災害への備え―企業にとってのBCP―
このところ日本列島に毎週のように災害が起きています。台風で激甚災害指定がなされるなど、災害への備えは台風の通り道であり、地震や津波警報がほぼ毎週なされている日本では、日常的な備えこそ大切です。
災害が起きたとき、まずは人命救助など個人が優先されますが、個人への代表的な支援策は、①災害救助法-とりあえずの衣食住の提供、②災害弔慰金の支給等-重度の障がいを負った方や死亡者の遺族への弔慰金、見舞金の支給、③被災者生活再建支援法-被災者世帯に最大300万円の現金支給です。しかし、例えば、自営業者が1階で商売をし、2階を住居にしていた場合、事業部分には支援はありません。債務を返済できない事態に至った場合、「自然災害による被災者の債務整理に関するガイドライン」にしたがって処理することがルール化され、被災ローンの減免がなされます。
これに比べて企業への救済制度は殆どない状況です。平成23年3月11日に発生した東日本大震災で、中小企業の多くが従業員や設備を失ったりして廃業に追い込まれました。また、被災の影響が少なかった企業においても、復旧が遅れて、自社の製品・サービスが供給できず、顧客離れが起こって、事業縮小や解雇という事態に立ち至ったことも多く見聞きしました。なお、企業に対しては、債権の買取をして、事業を後押しすると言うことは行われていますが、事業展開は企業次第という状況で、後押しする仕組みはありません。
緊急事態はいつ発生するか予測できません。緊急事態への備えとして、自然災害、大火災、テロ攻撃などに遭遇した場合に事業資産の損害を最小限にとどめつつ、中核となる事業の継続や早期の復旧を可能にするために、平時から、緊急時の事業継続のための方法や手段などを取り決めておく計画BCP(Business Continuity Plan )が最近注目されています。中小企業庁には参考サイトがあります。あらかじめ、優先して復旧すべき中核事業を特定しておく、緊急時の目標復旧時間の目安を決めておく、サービスレベルなどについて顧客と協議しておく、代替的な生産設備や仕入れ先なども協定してくことなど、参考となることが多いです。
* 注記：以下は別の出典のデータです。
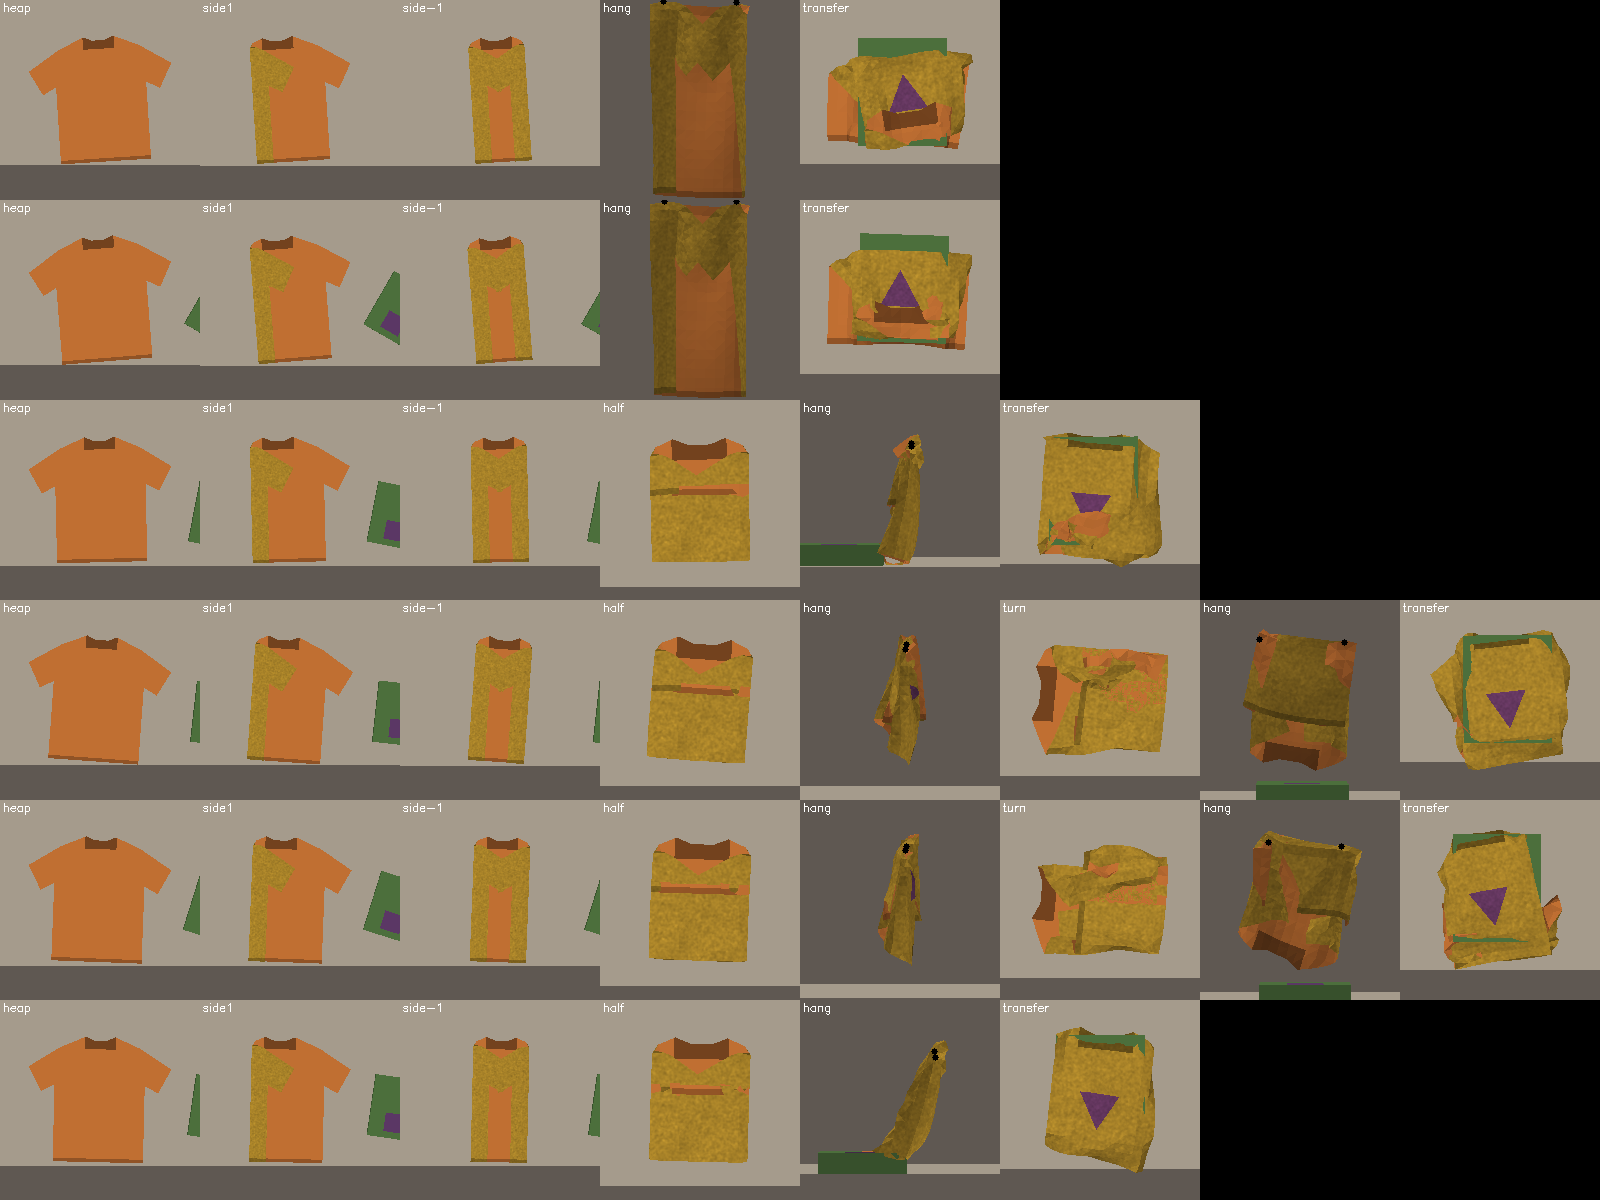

そして、BCPを策定している企業には、総合評価方式がとられる公共入札において加点されるというメリットもあります。
そこまでのことを?との印象をお持ちかもしれませんが、取締役会は、リスク管理体制も含めた内部統制システムについて方針決定を法律上求められています。従業員を帰宅困難者にしないためのルール、災害時の個人情報の取扱なども、細かいことですが、対応を求められる課題です。また、基本取引約定書などでの、災害時の対応なども、いざというときのためにどのように自社が約束しているのかなどもチェックするべきであると思います。備えあれば憂いなし!を実践したいものですが、限界をどう考えたらよいのか、法律実務家も知恵を出さなければなりません。